Q Jay, the President talked to Latino groups I think earlier this week and apparently told them that the Gang of Eight immigration bill is as good as it's going to get from their point of view, and that he would sign it if it passed. Is that accurate? And is that what he's also going to tell leaders as he’s going down? Is that the message, that this is as good as they can get?
MR. CARNEY: I’d say two things. One, I won’t read out private conversations the President may or may not have had. But we have been very clear that the legislation produced by the Gang of Eight represents enormous progress, and the authors of it are to be commended for that progress. And significant in our view is the fact that the legislation is in keeping with the President's principles, which he laid out to the public quite a long time ago now.
It's useful to stand back and remember that eight months ago, the official position of the Republican Party on immigration reform was self-deportation. There was not a single leading Republican who was advocating for comprehensive immigration reform. Quite a lot has changed since then, and the President campaigned hard on this issue. He made clear that it would be a priority in his second term if he were to be reelected, and he has kept that promise and kept the focus on this issue.
He made clear early on that he believed that the best path to take would be through the work of the Gang of Eight and the efforts to craft bipartisan legislation. That has borne fruit. And the President hopes that progress will continue and we will see a bill emerge from committee and then from the Senate that has broad bipartisan support, and then, eventually, emerges from Congress in a form that he can sign. And that would be a major accomplishment. But obviously, there are hurdles to clear.
Q Is the President concerned about the potential effect of including an LGBT provision in the Gang of Eight's immigration bill, and that it could be detrimental to the progress of the overall bill? And has he communicated that to Senator Leahy?
MR. CARNEY: Well, we're in contact with all of the major players in this effort on a regular basis on Capitol Hill. I don't have a specific conversation between the President and any lawmaker on this to read out to you, but we are in contact with all the major players, first of all.
Second of all, as the President made clear the other day and I and others have said, the legislation crafted by the Gang of Eight broadly reflects the principles that the President has laid out, but it is not word for word in keeping with all of what he would do if he were to write it himself.

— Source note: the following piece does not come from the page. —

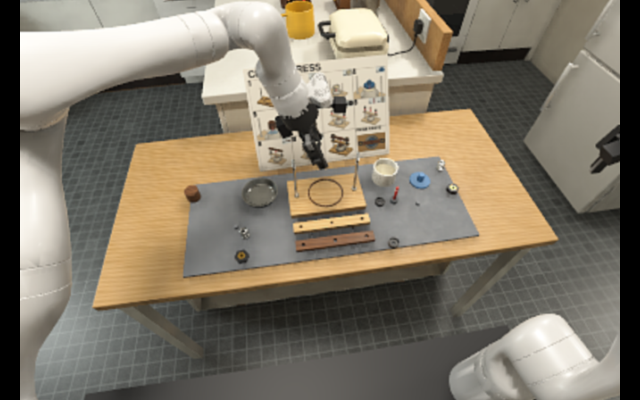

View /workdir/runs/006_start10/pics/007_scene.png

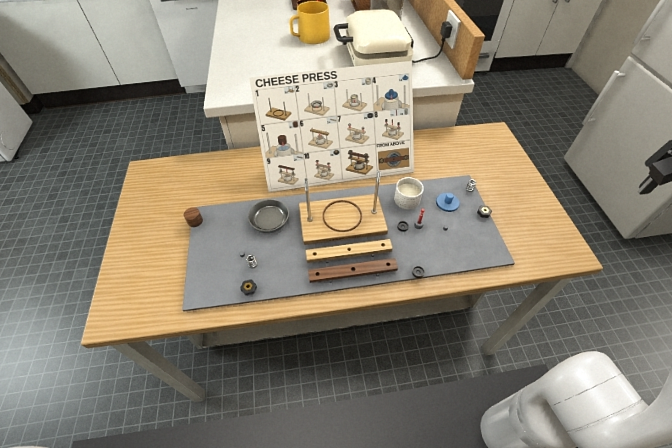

And we have said that we support that provision, but we also think it's very important to recognize that the overall bill here accomplishes what the President believes needs to be accomplished and is in keeping with his principles.
As this process moves forward, we'll be working with the Senate every step of the way. But the bill as written is a sign of significant progress.
Q No, I have a question about Venezuela. There's a lot of bloody protests in Venezuela, a lot of unrest there. Is the President concerned about the state of affairs there, and does he have a message for the Venezuelan people as he heads on this trip?
MR. CARNEY: I'll have to take the question. I haven't had that conversation with him.